MERDEKA ditengah Pandemi : tentang sebuah kemerdekaan dan hakikat dari kebebasan

    Pandemi. sebuah situasi dimana, keadaan suatu wilayah yang begitu besar tengah genting diakibatkan oleh sebuah penyakit yang belum terkendalikan. sejak akir december 2019, masyarakat dunia tengah dilanda kungkungan besar yang membuat aktivitas masyarakat terbatas. aktivitas sekolah tatap muka dialihkan menjadi daring, kantor kantor ditutup, swalayan dibatasi, dan obyek wisata ditutup selama pandemi. banyak yang merasa terbebani, ekonomi mengalami supressi hingga batas krisis, mental tertekan banyak perantau yang kebingungan, regulasi pemerintah tak karuan, masyarakat keliru, sering menyalah artikan aturan.
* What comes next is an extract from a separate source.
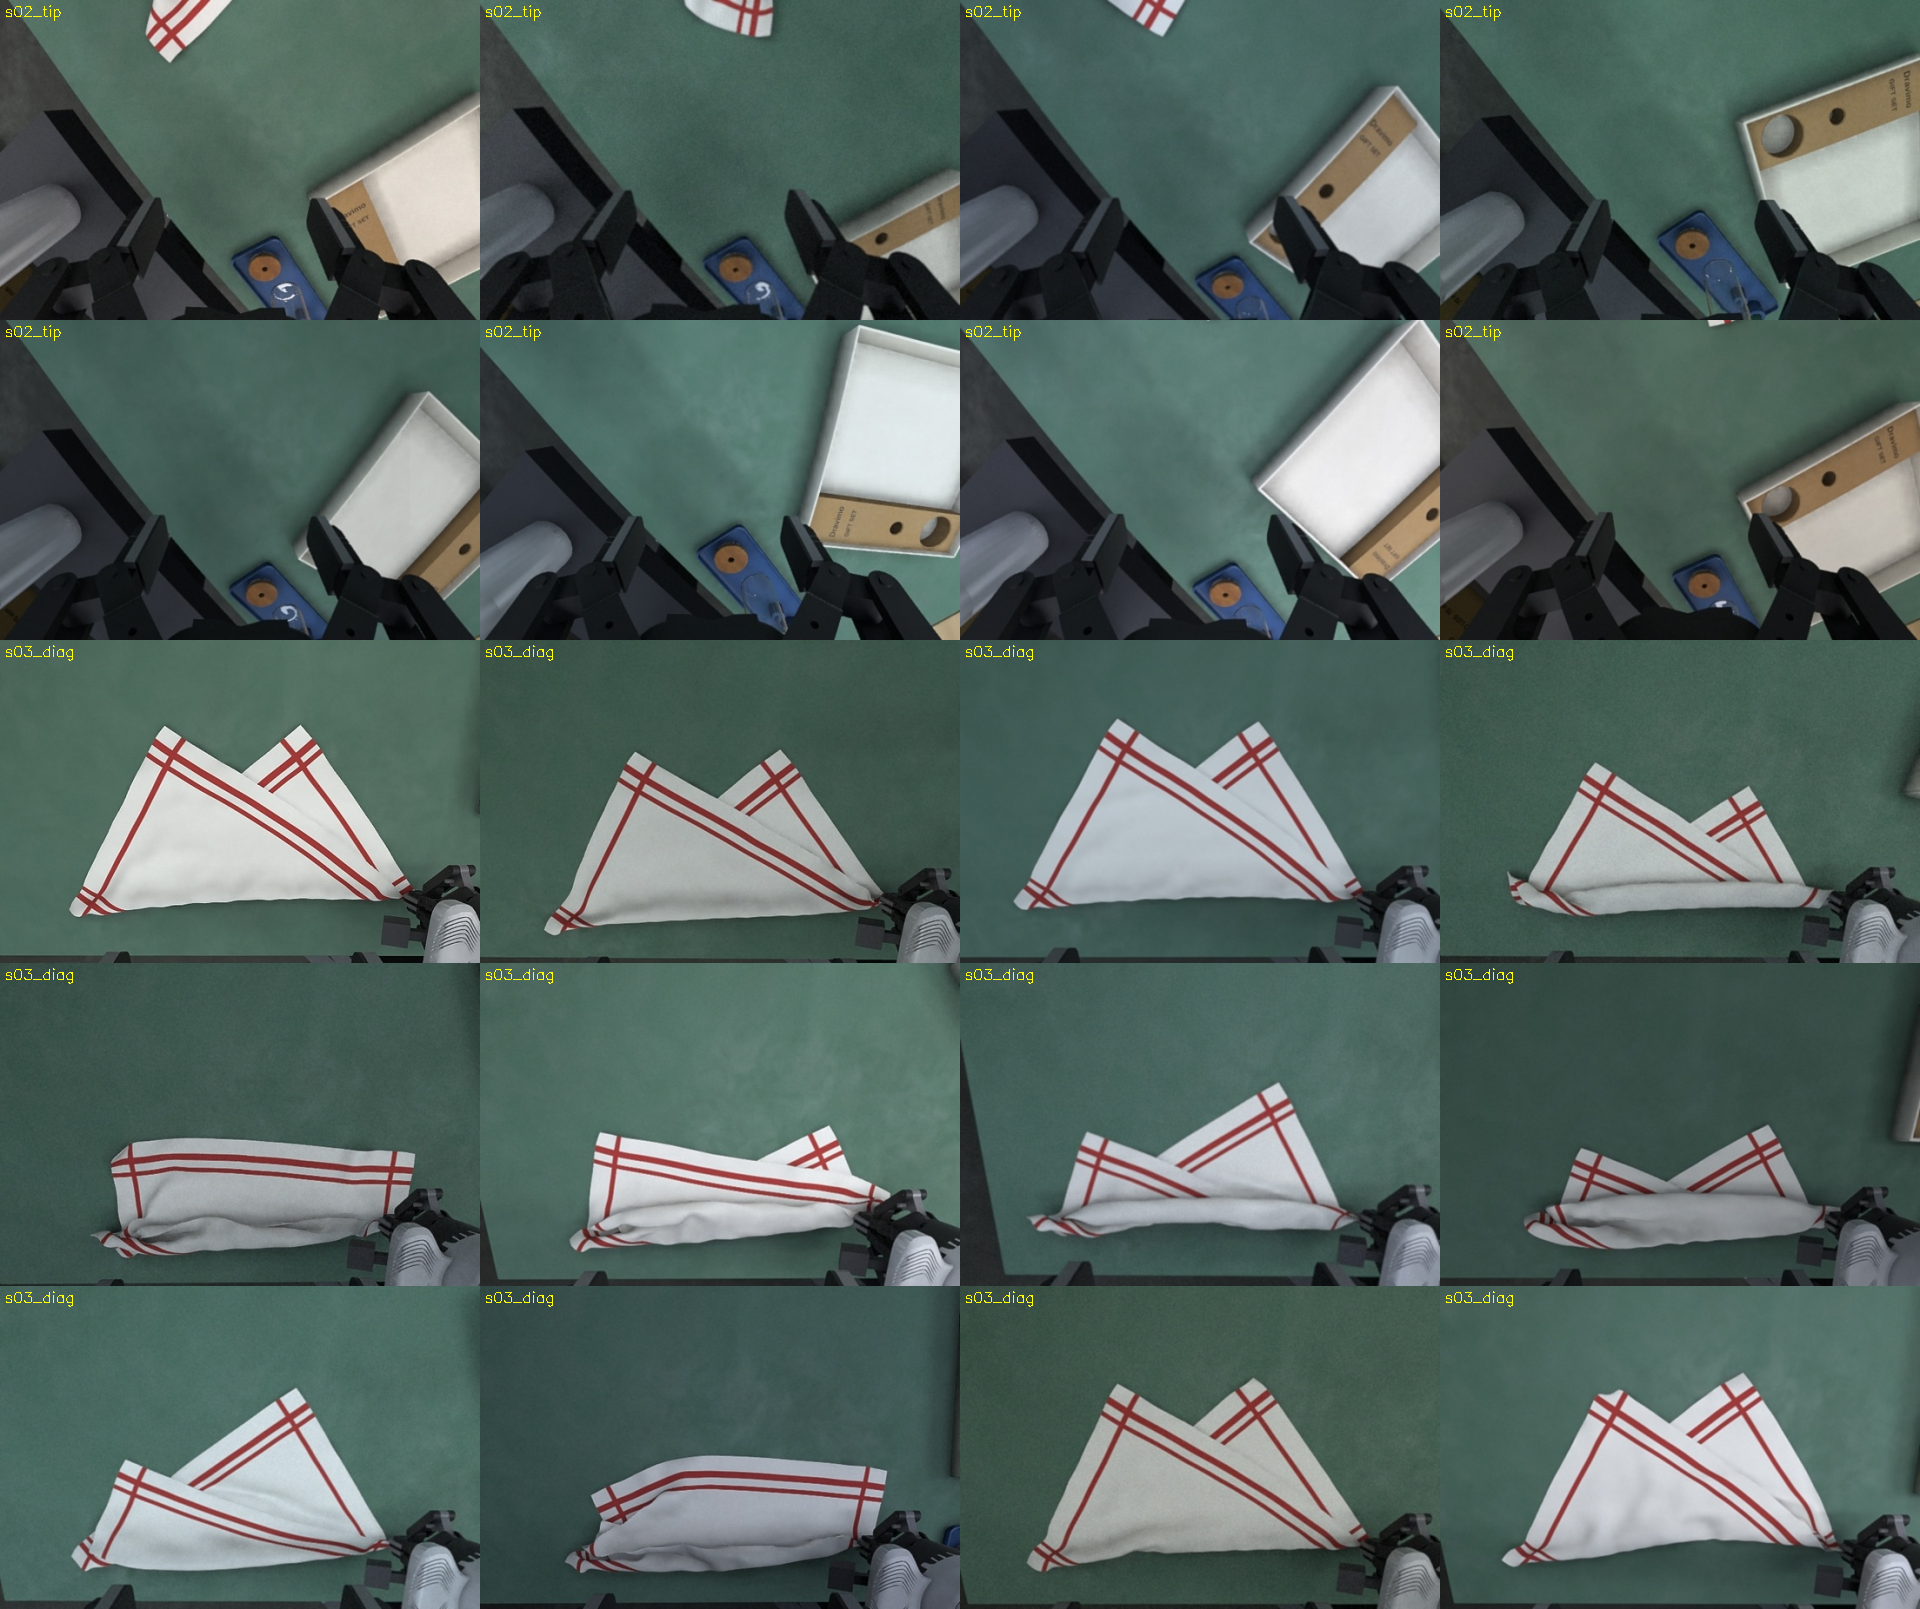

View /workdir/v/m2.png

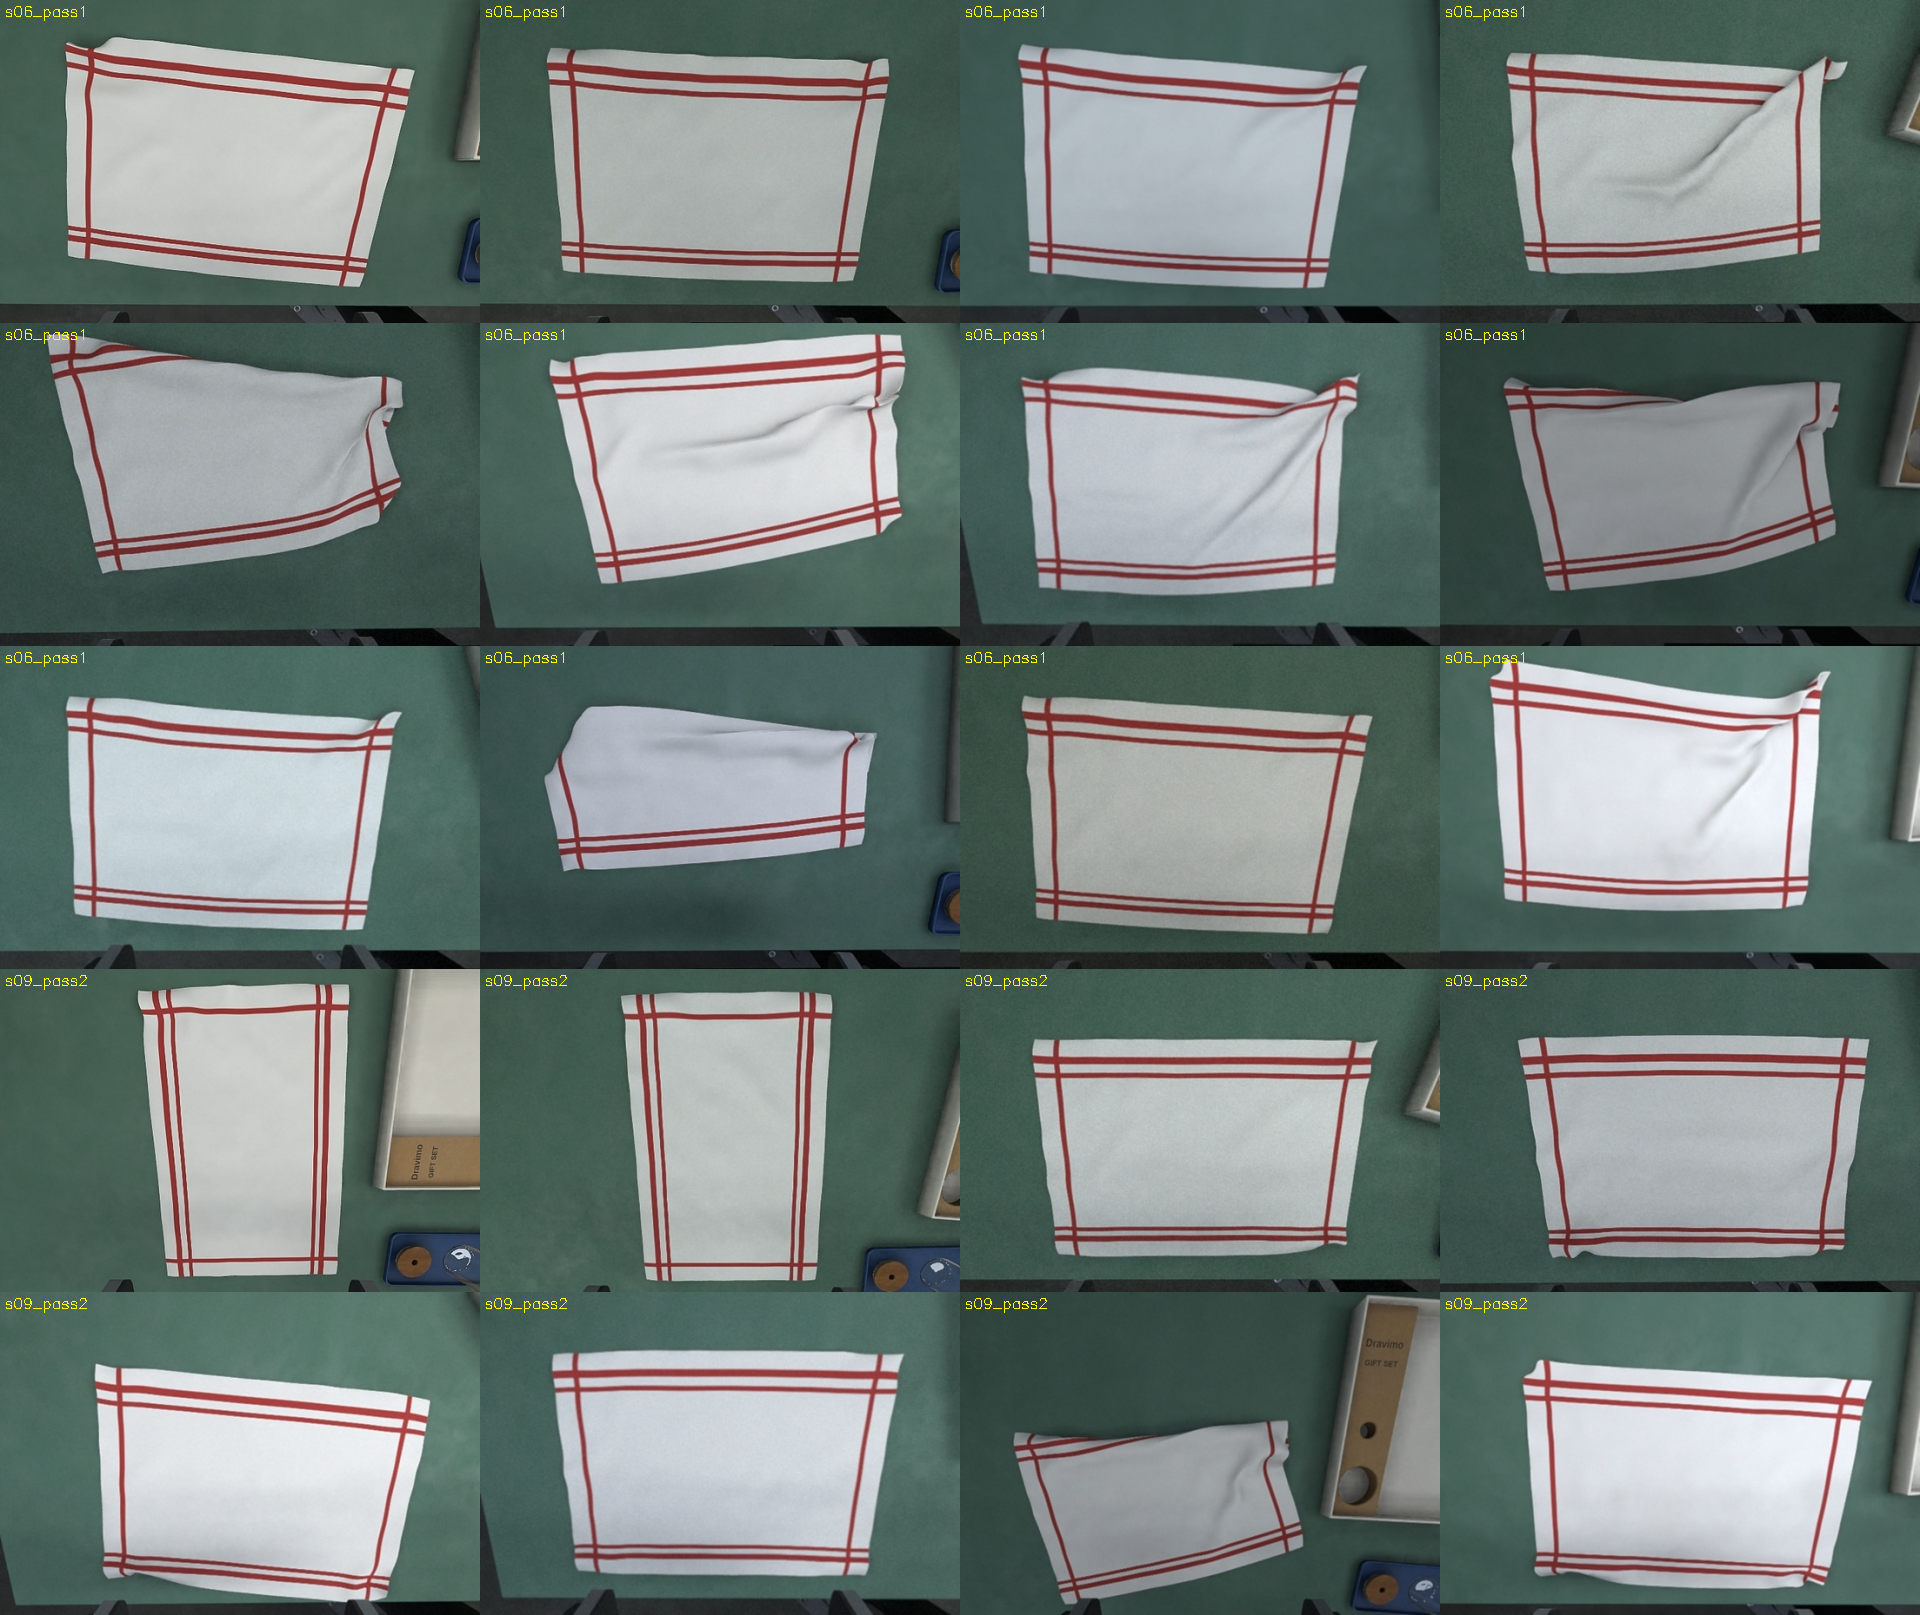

Meski Vaksin yang dinanti nanti kini telah berhasil lulus uji, dan telah didistribusi ke penjuru negri, tapi Vaksin bukan obat untuk menyelesaikan perasaan serba terbatasi.
    
    Dan ini, bukan mengenai sebuah keterbatasan yang manusia rasakan, ini mengenai hakikat sesungguhnya kemerdekaan dan kebebasan. tentang sebuah hak yang dimiliki setiap mahluk, sebuah hak bawaan dan sesuatu yang tidak bisa dipisahkan. 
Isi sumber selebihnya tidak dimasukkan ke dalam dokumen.